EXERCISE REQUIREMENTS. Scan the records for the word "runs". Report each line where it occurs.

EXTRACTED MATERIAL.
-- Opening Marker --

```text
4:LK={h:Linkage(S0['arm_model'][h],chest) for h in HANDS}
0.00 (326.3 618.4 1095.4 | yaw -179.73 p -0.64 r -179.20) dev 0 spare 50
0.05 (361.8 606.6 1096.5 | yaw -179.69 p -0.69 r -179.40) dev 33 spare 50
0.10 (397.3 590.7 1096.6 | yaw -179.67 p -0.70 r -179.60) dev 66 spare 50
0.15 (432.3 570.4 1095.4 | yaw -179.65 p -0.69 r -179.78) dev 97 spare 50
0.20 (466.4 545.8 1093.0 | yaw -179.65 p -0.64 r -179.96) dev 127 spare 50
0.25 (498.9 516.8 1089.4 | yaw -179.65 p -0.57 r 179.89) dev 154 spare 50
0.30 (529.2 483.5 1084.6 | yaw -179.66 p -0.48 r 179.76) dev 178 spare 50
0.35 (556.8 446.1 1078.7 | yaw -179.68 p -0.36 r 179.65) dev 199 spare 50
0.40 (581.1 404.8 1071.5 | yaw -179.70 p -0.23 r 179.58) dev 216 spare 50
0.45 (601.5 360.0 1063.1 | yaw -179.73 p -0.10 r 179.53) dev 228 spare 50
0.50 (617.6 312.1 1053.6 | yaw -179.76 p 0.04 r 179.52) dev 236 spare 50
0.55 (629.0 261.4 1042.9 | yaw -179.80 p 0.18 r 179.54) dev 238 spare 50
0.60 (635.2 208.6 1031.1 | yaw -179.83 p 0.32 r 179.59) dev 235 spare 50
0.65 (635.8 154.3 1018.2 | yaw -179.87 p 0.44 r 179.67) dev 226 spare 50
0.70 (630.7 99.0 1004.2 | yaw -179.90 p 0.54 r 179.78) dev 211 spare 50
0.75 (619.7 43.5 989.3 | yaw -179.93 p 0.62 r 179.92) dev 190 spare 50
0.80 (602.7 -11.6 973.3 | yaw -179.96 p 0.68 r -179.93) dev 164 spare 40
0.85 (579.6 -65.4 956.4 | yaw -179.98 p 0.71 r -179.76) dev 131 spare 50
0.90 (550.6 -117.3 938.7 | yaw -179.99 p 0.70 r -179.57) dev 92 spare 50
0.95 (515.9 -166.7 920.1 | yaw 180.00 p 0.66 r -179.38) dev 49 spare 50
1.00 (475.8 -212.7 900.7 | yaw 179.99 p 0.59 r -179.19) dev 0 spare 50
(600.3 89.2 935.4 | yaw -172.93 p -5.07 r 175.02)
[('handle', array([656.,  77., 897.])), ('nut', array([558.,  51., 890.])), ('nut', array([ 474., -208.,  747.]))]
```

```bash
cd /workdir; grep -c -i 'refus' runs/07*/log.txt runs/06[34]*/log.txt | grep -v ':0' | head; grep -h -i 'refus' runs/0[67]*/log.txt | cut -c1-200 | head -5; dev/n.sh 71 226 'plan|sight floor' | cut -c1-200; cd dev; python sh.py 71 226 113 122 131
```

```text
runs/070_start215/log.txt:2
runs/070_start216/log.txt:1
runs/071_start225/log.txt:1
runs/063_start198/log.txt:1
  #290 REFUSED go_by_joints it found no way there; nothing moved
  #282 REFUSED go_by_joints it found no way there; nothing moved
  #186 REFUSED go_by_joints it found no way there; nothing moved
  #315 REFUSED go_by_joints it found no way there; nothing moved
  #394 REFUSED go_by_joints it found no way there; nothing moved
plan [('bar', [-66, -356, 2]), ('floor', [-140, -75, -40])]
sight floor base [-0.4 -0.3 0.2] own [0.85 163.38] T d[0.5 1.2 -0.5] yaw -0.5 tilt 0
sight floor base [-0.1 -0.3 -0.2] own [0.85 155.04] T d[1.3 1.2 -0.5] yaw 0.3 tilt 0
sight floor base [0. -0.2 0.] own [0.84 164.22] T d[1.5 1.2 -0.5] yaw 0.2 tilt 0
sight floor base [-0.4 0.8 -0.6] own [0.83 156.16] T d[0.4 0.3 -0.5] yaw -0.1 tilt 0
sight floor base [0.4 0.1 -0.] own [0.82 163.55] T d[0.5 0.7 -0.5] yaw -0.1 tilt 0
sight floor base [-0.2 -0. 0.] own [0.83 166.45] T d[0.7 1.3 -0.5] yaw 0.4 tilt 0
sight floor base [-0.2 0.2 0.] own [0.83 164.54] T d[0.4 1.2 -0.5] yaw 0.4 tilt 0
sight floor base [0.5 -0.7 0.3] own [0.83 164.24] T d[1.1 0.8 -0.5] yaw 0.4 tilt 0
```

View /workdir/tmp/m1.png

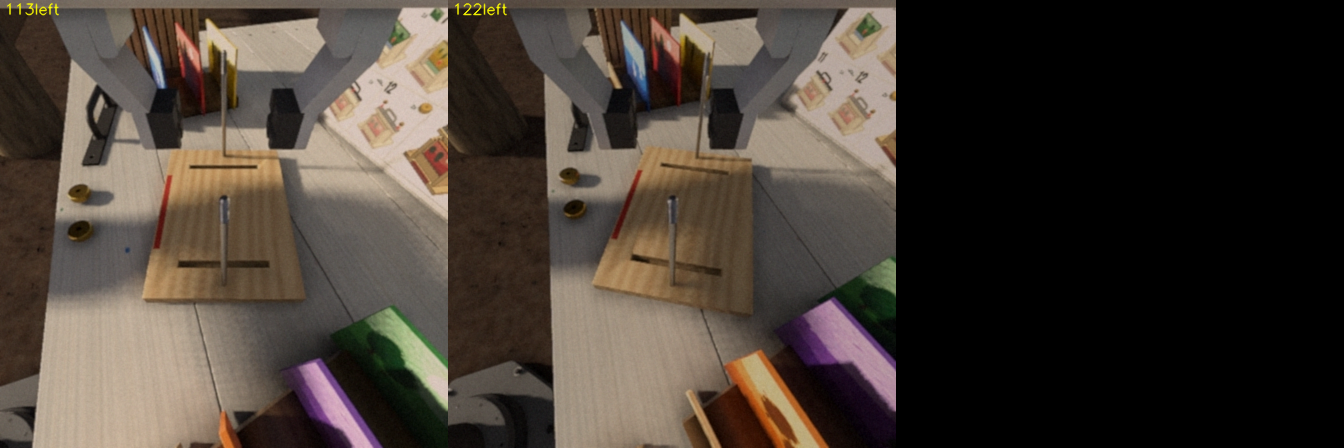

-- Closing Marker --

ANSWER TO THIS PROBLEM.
cd /workdir; grep -c -i 'refus' runs/07*/log.txt runs/06[34]*/log.txt | grep -v ':0' | head; grep -h -i 'refus' runs/0[67]*/log.txt | cut -c1-200 | head -5; dev/n.sh 71 226 'plan|sight floor' | cut -c1-200; cd dev; python sh.py 71 226 113 122 131
runs/070_start215/log.txt:2
runs/070_start216/log.txt:1
runs/071_start225/log.txt:1
runs/063_start198/log.txt:1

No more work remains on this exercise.